When I think back to all the things, I deprived myself of - people that I didn’t meet, jobs that I didn’t apply for, experiences that I denied myself, partners that I wouldn’t let myself love, life that I didn’t live. All because I didn’t believe I was good enough or deserving of it. I was starving for connection and validation and was looking for it in all the wrong places. But despite my relentless driving, I would soon learn worthiness was not something to be earned, it was something to be believed.
Inevitably, perfectionism would betray me. Perfectionism is just shame masquerading as discipline. Inside the delusion of shame and not-enoughness was a world of hurt - chronic burnout, perpetual injuries, broken trust, failed relationships. Perfectionism wasn’t making me better; it was making me miserable. When I think back to all the time and energy that I invested in proving and performing, when I could have been loving, connecting and creating. The cost of my addiction was irreparable, but the choice to do something different, to own my imperfections and appreciate my worth without conditions, was profoundly shifting.

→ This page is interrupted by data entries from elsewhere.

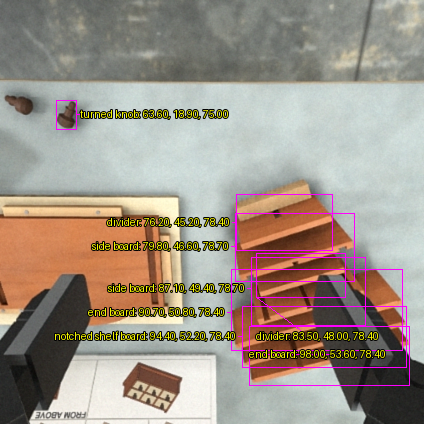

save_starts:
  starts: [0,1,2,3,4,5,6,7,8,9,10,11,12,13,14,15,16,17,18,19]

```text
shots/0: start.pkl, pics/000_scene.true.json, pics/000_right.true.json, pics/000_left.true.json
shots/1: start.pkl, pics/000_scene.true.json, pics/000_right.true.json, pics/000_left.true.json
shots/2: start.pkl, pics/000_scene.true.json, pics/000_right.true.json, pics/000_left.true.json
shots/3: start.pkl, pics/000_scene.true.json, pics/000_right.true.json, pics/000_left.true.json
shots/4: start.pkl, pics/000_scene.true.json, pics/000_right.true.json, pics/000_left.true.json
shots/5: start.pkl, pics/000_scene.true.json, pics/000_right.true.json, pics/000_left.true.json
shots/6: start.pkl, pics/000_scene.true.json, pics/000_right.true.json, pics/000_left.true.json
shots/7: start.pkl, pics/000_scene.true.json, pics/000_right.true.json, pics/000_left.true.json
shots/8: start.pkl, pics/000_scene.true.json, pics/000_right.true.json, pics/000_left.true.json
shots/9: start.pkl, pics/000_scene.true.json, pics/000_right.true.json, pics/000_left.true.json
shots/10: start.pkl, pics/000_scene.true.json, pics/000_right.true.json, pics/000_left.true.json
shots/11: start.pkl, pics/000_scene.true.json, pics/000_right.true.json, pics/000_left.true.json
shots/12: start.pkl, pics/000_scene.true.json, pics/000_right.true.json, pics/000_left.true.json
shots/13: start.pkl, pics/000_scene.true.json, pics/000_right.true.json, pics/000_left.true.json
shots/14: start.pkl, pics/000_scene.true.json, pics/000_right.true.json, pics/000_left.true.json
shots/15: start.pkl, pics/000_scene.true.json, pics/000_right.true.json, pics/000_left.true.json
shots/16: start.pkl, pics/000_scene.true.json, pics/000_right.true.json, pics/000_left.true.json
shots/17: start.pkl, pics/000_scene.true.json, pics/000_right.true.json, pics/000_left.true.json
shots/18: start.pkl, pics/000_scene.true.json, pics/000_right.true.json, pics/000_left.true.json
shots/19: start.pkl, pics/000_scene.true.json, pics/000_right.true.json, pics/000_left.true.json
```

Healing invites us to declare our enough-ness and reclaim the worthiness and dignity that is inherent to who we are. It means confronting the lies that we tell ourselves about who we are supposed to be and liberating ourselves from society’s unrealistic standard of perfection. It challenges us to question where we are operating from scarcity both within ourselves and the systems we are a part of. When we remember that we are already whole, enough, significant and worthy, we can imagine a world beyond proving and performing - a world where we are seen and valued simply because we are.